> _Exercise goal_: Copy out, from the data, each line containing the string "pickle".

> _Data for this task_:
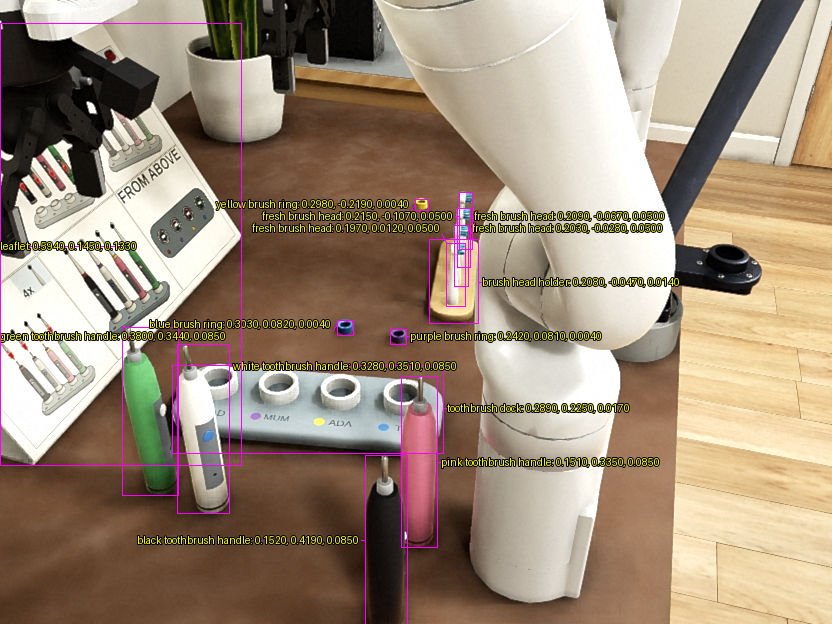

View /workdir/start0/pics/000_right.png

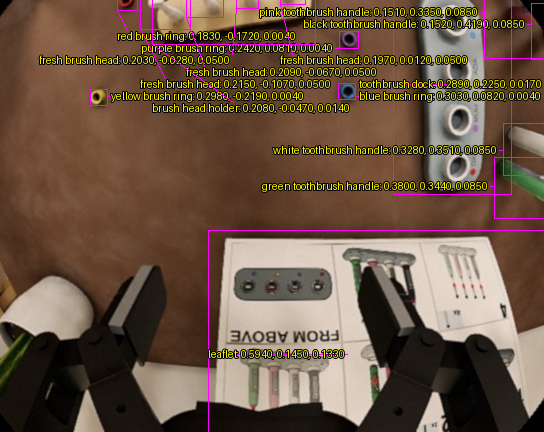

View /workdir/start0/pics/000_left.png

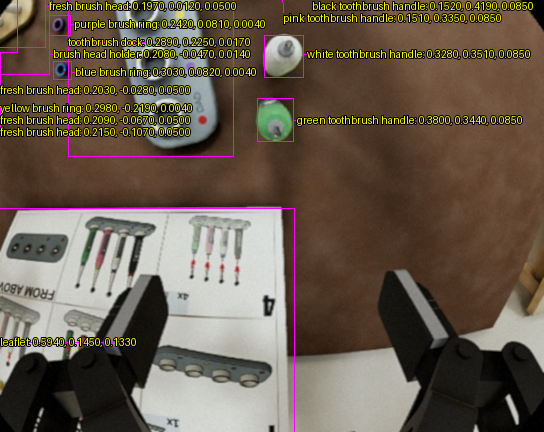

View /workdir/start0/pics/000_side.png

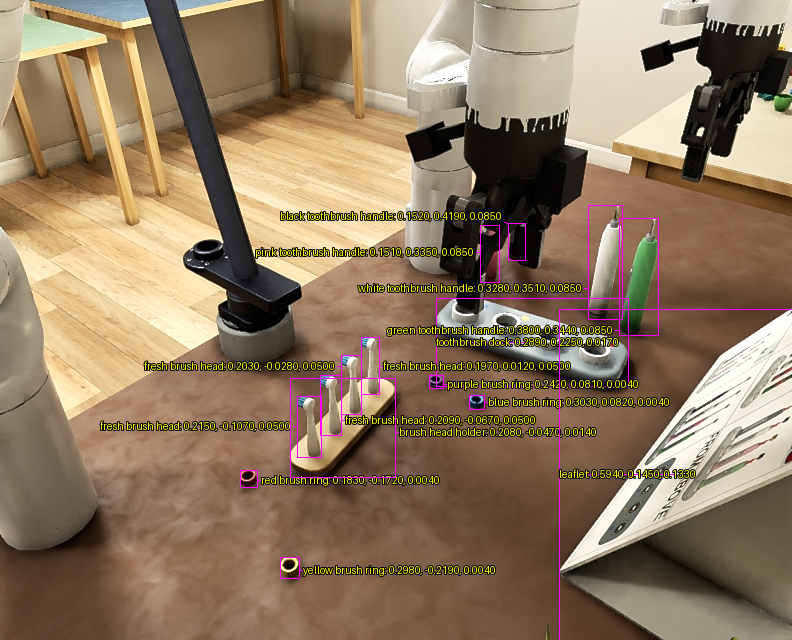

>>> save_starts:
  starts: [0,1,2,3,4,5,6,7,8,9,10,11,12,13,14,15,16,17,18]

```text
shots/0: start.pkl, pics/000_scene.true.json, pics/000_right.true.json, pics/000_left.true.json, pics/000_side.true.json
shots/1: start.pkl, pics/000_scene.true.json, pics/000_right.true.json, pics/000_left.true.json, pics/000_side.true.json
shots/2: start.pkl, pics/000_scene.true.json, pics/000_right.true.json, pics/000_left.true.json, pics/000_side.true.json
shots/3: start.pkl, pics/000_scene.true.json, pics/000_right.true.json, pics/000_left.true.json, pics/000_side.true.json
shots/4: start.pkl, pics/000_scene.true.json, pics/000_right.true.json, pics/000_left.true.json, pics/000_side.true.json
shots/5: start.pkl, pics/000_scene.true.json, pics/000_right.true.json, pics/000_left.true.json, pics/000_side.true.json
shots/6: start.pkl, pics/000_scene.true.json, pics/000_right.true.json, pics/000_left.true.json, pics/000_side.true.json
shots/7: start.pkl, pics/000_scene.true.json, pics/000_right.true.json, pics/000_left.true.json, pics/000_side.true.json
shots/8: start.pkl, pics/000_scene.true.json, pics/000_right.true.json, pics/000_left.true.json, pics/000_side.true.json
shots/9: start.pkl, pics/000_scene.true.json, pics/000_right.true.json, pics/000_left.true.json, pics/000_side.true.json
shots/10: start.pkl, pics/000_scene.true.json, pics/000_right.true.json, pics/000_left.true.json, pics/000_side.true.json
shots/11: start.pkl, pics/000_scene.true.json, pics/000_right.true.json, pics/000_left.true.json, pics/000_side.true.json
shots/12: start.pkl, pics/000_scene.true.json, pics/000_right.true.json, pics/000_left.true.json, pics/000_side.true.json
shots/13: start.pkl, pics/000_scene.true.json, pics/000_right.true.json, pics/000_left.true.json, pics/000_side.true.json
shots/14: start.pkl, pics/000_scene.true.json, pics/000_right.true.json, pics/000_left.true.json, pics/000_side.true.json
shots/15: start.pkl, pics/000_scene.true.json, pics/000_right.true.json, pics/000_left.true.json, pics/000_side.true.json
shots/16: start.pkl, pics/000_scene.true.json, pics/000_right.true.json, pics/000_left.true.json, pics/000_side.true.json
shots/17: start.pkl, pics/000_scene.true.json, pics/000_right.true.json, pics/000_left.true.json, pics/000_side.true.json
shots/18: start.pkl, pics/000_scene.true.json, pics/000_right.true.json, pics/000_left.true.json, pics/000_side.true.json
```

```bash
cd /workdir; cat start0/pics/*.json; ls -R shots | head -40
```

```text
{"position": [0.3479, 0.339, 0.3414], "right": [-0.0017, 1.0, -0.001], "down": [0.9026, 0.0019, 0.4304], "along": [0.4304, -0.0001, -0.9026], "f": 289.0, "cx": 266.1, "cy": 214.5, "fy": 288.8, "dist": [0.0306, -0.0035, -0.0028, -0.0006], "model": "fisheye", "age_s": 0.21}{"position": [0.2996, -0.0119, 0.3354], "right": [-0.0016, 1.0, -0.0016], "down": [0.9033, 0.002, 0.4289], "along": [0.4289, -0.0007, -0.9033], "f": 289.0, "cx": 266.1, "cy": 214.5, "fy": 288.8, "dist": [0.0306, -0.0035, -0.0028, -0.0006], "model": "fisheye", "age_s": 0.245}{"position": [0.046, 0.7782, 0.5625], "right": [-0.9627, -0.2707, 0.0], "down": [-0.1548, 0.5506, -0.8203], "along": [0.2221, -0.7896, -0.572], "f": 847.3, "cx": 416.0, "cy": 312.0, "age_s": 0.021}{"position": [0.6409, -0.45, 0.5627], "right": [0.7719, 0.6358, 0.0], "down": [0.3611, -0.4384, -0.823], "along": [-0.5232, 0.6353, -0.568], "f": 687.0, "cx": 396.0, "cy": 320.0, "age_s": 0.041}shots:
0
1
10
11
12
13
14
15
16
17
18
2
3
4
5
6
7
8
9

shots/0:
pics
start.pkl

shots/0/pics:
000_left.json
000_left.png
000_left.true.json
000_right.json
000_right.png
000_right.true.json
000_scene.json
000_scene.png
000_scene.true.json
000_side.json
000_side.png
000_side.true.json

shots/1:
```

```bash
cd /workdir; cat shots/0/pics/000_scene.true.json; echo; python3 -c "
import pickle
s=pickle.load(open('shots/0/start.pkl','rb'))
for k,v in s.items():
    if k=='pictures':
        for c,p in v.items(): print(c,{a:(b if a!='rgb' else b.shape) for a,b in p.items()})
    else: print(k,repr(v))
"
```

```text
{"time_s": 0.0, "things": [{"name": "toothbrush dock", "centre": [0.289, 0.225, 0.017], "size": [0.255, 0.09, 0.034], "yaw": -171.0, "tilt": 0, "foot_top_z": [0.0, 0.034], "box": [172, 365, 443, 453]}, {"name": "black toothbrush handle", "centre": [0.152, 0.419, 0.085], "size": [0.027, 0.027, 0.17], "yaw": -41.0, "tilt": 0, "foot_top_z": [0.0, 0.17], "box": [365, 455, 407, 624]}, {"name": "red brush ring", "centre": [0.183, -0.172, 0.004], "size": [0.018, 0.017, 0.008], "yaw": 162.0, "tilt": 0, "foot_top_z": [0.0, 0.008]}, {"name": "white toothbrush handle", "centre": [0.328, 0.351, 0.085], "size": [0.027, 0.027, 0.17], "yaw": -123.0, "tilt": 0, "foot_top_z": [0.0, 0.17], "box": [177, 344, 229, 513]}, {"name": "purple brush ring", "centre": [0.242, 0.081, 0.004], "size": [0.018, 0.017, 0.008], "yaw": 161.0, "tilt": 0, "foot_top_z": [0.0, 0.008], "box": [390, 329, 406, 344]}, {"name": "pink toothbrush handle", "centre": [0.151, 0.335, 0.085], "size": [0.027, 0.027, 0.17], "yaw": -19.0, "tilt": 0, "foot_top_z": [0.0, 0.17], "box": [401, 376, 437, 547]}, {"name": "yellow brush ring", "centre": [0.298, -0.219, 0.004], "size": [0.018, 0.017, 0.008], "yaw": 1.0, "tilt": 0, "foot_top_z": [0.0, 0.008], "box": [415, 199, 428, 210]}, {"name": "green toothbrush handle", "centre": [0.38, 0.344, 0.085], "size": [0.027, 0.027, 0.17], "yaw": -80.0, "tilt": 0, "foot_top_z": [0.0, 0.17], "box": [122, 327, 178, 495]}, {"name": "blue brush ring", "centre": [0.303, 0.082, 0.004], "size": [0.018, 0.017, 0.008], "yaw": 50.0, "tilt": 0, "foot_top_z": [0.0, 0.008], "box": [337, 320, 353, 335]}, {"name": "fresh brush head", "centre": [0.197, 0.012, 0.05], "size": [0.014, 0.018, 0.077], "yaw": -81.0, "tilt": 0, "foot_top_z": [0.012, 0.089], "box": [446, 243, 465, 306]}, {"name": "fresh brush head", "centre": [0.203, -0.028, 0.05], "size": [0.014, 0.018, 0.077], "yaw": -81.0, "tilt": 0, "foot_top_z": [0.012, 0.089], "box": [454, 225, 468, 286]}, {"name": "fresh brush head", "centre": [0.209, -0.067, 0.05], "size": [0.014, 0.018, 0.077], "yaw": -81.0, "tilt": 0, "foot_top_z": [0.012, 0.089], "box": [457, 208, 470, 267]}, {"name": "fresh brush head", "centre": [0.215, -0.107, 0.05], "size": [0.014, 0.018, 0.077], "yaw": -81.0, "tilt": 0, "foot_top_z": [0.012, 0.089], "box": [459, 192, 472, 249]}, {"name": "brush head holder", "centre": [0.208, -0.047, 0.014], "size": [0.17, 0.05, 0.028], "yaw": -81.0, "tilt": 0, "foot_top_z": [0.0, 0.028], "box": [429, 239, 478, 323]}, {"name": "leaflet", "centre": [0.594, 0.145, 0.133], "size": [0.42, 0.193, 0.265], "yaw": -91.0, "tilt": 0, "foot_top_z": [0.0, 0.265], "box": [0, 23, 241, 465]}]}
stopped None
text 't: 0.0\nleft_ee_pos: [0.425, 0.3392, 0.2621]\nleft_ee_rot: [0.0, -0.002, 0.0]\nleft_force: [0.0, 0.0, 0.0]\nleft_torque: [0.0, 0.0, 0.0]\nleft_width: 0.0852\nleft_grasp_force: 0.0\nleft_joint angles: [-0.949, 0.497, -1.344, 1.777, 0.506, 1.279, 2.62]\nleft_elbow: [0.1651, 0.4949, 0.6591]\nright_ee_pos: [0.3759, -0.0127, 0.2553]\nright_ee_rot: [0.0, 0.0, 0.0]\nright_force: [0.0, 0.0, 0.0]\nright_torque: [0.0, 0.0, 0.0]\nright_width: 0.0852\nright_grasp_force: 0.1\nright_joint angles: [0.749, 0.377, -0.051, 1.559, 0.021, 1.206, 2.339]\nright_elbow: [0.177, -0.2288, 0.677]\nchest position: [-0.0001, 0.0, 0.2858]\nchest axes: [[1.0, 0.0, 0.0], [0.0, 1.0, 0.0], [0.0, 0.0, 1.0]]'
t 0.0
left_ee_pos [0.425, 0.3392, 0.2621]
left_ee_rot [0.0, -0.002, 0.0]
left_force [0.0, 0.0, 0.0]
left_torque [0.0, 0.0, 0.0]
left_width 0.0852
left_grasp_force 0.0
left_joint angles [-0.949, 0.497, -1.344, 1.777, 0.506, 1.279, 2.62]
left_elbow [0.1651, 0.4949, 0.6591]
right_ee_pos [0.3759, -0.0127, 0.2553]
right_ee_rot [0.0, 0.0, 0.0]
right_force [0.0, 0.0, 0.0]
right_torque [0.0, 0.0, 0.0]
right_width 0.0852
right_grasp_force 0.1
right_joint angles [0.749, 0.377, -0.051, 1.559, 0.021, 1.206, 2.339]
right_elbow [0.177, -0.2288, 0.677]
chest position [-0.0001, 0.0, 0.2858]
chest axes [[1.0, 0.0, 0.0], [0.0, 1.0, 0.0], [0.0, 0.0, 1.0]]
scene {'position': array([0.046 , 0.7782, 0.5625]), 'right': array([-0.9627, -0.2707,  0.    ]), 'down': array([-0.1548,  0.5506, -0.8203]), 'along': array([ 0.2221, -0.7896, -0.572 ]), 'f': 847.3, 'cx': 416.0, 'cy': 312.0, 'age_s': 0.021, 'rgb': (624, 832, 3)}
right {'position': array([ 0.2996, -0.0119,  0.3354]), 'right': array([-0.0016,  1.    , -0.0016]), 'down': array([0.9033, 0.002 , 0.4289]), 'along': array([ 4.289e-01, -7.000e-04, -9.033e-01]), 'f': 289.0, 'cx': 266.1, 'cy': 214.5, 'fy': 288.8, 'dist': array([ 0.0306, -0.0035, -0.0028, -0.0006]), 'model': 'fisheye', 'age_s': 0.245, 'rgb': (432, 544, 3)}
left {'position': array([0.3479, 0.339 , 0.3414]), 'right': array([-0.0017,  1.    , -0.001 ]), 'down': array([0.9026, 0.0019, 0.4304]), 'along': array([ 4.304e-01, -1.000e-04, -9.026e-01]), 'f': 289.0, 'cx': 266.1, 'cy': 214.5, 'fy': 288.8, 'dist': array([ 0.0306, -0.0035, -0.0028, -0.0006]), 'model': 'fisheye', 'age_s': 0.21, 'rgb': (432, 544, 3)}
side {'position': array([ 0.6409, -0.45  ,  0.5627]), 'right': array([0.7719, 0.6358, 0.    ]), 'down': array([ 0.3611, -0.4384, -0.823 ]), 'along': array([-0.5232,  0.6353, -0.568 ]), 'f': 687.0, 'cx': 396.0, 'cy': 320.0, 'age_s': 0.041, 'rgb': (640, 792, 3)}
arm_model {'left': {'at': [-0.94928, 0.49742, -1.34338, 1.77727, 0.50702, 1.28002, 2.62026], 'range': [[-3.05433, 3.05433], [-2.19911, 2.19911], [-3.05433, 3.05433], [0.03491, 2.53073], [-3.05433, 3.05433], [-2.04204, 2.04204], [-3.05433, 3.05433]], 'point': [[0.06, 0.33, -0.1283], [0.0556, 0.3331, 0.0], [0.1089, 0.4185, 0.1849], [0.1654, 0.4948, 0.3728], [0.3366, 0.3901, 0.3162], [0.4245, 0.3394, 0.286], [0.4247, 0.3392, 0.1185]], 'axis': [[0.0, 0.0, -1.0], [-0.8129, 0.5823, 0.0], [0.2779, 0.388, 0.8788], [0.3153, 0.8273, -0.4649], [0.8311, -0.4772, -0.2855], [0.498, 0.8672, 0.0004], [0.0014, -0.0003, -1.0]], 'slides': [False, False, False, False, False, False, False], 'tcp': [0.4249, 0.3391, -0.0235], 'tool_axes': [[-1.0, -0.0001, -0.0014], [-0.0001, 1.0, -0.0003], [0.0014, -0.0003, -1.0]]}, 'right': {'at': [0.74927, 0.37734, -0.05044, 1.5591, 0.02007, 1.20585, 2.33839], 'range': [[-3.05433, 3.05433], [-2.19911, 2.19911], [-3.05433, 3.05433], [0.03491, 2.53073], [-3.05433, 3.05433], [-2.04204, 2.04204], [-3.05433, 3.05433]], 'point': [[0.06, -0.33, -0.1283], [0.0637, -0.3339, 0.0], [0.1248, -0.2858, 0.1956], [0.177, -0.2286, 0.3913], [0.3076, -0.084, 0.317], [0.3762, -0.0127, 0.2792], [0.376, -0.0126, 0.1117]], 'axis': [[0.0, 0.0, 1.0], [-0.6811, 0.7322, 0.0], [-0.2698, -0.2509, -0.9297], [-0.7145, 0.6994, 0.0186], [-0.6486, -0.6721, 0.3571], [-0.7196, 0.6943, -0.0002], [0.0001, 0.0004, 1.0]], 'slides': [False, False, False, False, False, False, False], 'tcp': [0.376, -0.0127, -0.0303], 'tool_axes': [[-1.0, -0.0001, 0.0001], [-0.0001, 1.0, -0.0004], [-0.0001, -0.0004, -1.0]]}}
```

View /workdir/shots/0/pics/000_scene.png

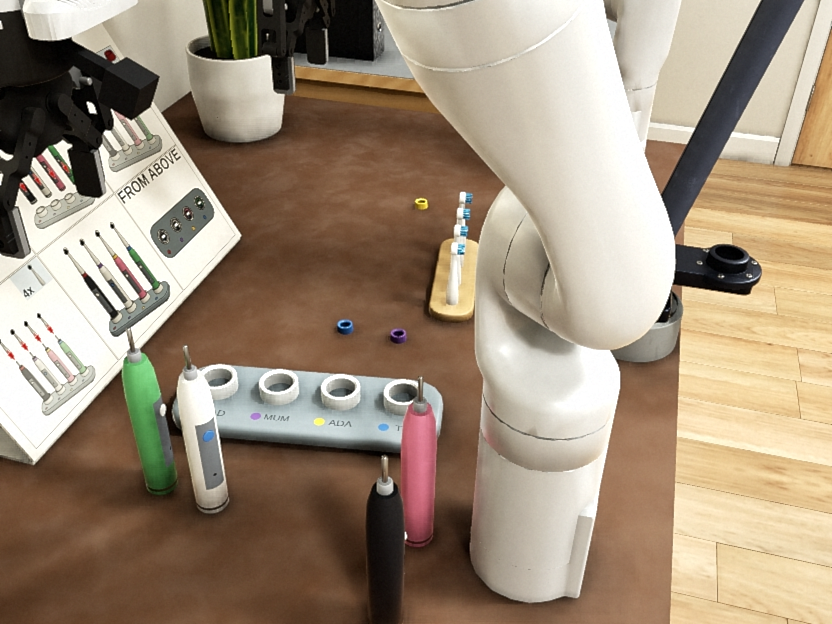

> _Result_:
import pickle
s=pickle.load(open('shots/0/start.pkl','rb'))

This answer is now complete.